Lower home-loan rates may fail to spur additional refinancing because lenders are reluctant to give loans to people who are unemployed or have low credit scores, said Paul Havemann, vice president at HSH Associates, a publisher of consumer-loan data in Pompton Plains, New Jersey.
“We know the Fed is going to be doing something,” said David Rosenberg, chief economist at Gluskin Sheff and Associates Inc. in Toronto.
“The question is, in a cycle of contracting credit, how far will it work,” he said. “If taking rates to zero didn’t work, and if QE1 didn’t work, then the question, legitimately, is QE2 going to work?”
Quantitative easing refers to large-scale asset purchases as a tool of monetary policy. Bernanke has said the purchases support growth by lowering borrowing costs across a broad spectrum of debt as investors reallocate money they would normally invest in Treasuries into mortgage bonds, corporate notes, and other securities.

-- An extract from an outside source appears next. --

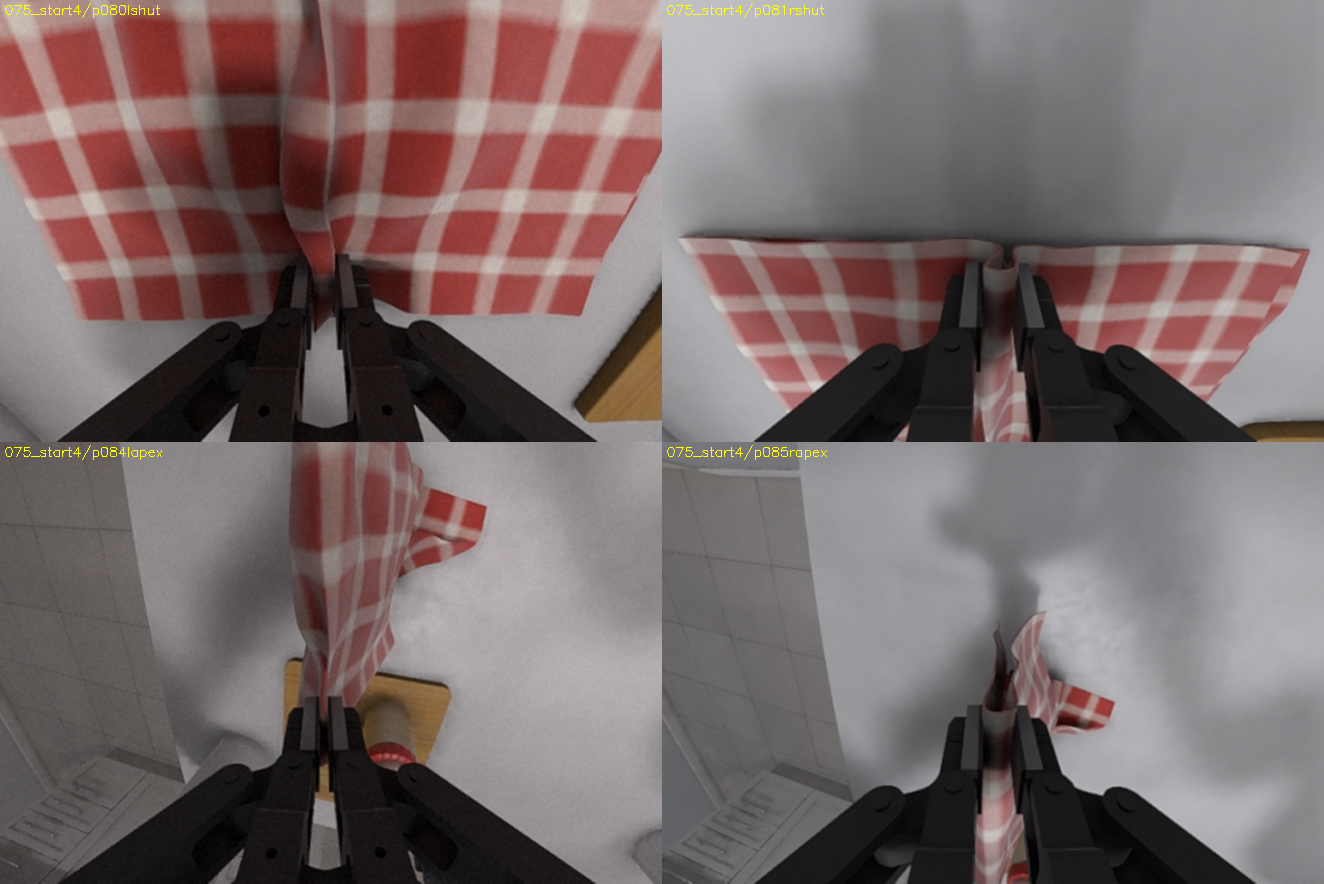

Mark Zandi, chief economist at Moody’s Analytics in West Chester, Pennsylvania, says $1 trillion in Fed Treasury purchases will boost growth by about 0.15 percentage point next year. As growth picks up, more people will enter the labor force, keeping the unemployment rate high. Inflation remains relatively unchanged in his model, he says.
“It is a small but meaningful benefit and the recovery can take all the help it can get,” Zandi said. Because purchases could have such a low medium-term impact, Fed officials may recast the strategy in terms of aiming at a level on an inflation index rather than the rate of change on the index, Zandi said.
The Fed “really doesn’t have any alternative but to give this thing a whirl,” former Fed Governor Lyle Gramley, now senior economic adviser at Potomac Research Group in Washington. “It has a mandate to create maximum employment and price stability. It has to try.”